27 of 921 comments (clear)

  1. Oh Noes! by binarylarry · · Score: 5, Funny

    If we let cursive die, calligraphy could be next to go!

    --
    Mod me down, my New Earth Global Warmingist friends!
    1. Re:Oh Noes! by clang_jangle · · Score: 5, Funny

      What? Cursive is just a matter installing a cursive font.

      --
      Caveat Utilitor
    2. Re:Oh Noes! by tempest69 · · Score: 4, Funny
      actually, the problem is that schools arent teaching children to text.. look at how many 40year olds struggle to get out a paragraph in 15 minutes.
      Texting would be the far more appropriate skill to teach.

      Storm

    3. Re:Oh Noes! by CrosseyedPainless · · Score: 3, Funny

      See, that's the advantage of print. That link you provided? Gibberish. I couldn't read a single word of the handwriting examples provided. It looked like somebody wrote "pengÅ'", which is obviously not a word.

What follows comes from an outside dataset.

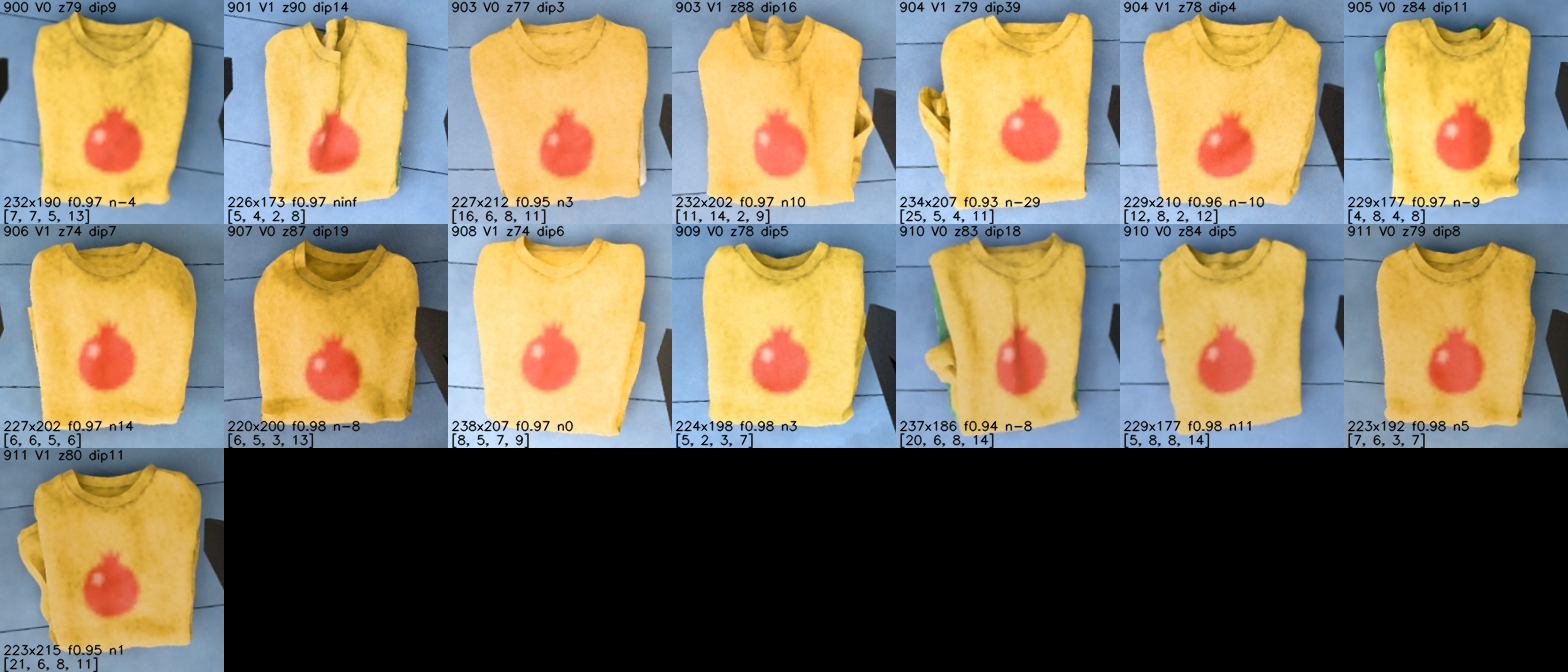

    4. Re:Oh Noes! by MaskedSlacker · · Score: 4, Funny

      You just don't know how to do this on a computer.

      I use a custom perl script so I can write all my essays in plain text with comment lines. The script strips out the comments, builds a latex source file, and compiles to pdf automatically. I've been considering adding in rtf support for the rare occassions I need to work with people who insist on using word processors (which I despise for being slow and inefficient for my purposes), but haven't gotten around to it yet.

    5. Re:Oh Noes! by arclyte · · Score: 3, Funny

      I'm a lefty you insensitive clod! This is just another of piece of the oppressive propaganda spread by the righty elite. Lefties have rights too, you bastards! Not only am I quicker at printing than cursive, but it is also much more readable... Part of this has to do with righty teachers not knowing how to teach a lefty (although, unlike when my dad was a kid, they actually let me write with my left hand...) but also because the cursive writing system has biases against lefties. Lefties unite! Death to cursive writing!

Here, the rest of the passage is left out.